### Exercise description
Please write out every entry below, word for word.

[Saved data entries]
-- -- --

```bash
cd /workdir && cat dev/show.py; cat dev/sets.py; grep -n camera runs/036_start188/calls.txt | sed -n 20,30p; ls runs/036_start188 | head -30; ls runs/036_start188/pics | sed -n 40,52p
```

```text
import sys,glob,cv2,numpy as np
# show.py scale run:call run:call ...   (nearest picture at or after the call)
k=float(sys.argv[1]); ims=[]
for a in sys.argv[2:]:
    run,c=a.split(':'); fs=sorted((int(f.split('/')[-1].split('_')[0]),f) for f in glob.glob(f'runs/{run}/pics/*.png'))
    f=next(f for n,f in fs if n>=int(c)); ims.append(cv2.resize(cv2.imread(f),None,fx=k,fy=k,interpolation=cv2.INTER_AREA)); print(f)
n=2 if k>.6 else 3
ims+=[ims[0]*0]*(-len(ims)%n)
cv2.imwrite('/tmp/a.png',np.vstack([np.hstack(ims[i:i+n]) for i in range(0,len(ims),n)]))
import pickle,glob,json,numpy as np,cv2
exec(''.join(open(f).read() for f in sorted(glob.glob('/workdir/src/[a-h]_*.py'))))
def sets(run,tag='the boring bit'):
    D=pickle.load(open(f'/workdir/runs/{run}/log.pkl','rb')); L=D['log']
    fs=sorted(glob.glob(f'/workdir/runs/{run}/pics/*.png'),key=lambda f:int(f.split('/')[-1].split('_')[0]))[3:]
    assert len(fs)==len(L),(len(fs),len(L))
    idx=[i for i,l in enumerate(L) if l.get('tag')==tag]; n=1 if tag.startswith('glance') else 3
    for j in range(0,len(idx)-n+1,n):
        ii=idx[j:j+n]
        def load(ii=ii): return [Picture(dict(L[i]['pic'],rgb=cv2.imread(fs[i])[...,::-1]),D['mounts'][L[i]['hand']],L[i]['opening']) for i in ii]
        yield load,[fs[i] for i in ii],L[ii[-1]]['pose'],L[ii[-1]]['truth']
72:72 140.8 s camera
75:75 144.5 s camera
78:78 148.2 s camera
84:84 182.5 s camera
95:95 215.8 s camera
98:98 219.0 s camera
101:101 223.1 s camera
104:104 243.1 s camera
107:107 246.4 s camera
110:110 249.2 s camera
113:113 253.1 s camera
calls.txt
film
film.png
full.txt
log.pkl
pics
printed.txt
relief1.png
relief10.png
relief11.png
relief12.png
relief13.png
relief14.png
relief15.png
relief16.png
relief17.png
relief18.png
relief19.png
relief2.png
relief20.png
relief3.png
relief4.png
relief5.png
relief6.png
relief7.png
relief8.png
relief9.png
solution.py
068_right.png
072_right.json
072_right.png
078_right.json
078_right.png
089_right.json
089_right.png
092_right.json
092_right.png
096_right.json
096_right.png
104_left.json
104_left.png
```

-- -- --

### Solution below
```bash
cd /workdir && cat dev/show.py; cat dev/sets.py; grep -n camera runs/036_start188/calls.txt | sed -n 20,30p; ls runs/036_start188 | head -30; ls runs/036_start188/pics | sed -n 40,52p
```

```text
import sys,glob,cv2,numpy as np
# show.py scale run:call run:call ...   (nearest picture at or after the call)
k=float(sys.argv[1]); ims=[]
for a in sys.argv[2:]:
    run,c=a.split(':'); fs=sorted((int(f.split('/')[-1].split('_')[0]),f) for f in glob.glob(f'runs/{run}/pics/*.png'))
    f=next(f for n,f in fs if n>=int(c)); ims.append(cv2.resize(cv2.imread(f),None,fx=k,fy=k,interpolation=cv2.INTER_AREA)); print(f)
n=2 if k>.6 else 3
ims+=[ims[0]*0]*(-len(ims)%n)
cv2.imwrite('/tmp/a.png',np.vstack([np.hstack(ims[i:i+n]) for i in range(0,len(ims),n)]))
import pickle,glob,json,numpy as np,cv2
exec(''.join(open(f).read() for f in sorted(glob.glob('/workdir/src/[a-h]_*.py'))))
def sets(run,tag='the boring bit'):
    D=pickle.load(open(f'/workdir/runs/{run}/log.pkl','rb')); L=D['log']
    fs=sorted(glob.glob(f'/workdir/runs/{run}/pics/*.png'),key=lambda f:int(f.split('/')[-1].split('_')[0]))[3:]
    assert len(fs)==len(L),(len(fs),len(L))
    idx=[i for i,l in enumerate(L) if l.get('tag')==tag]; n=1 if tag.startswith('glance') else 3
    for j in range(0,len(idx)-n+1,n):
        ii=idx[j:j+n]
        def load(ii=ii): return [Picture(dict(L[i]['pic'],rgb=cv2.imread(fs[i])[...,::-1]),D['mounts'][L[i]['hand']],L[i]['opening']) for i in ii]
        yield load,[fs[i] for i in ii],L[ii[-1]]['pose'],L[ii[-1]]['truth']
72:72 140.8 s camera
75:75 144.5 s camera
78:78 148.2 s camera
84:84 182.5 s camera
95:95 215.8 s camera
98:98 219.0 s camera
101:101 223.1 s camera
104:104 243.1 s camera
107:107 246.4 s camera
110:110 249.2 s camera
113:113 253.1 s camera
calls.txt
film
film.png
full.txt
log.pkl
pics
printed.txt
relief1.png
relief10.png
relief11.png
relief12.png
relief13.png
relief14.png
relief15.png
relief16.png
relief17.png
relief18.png
relief19.png
relief2.png
relief20.png
relief3.png
relief4.png
relief5.png
relief6.png
relief7.png
relief8.png
relief9.png
solution.py
068_right.png
072_right.json
072_right.png
078_right.json
078_right.png
089_right.json
089_right.png
092_right.json
092_right.png
096_right.json
096_right.png
104_left.json
104_left.png
```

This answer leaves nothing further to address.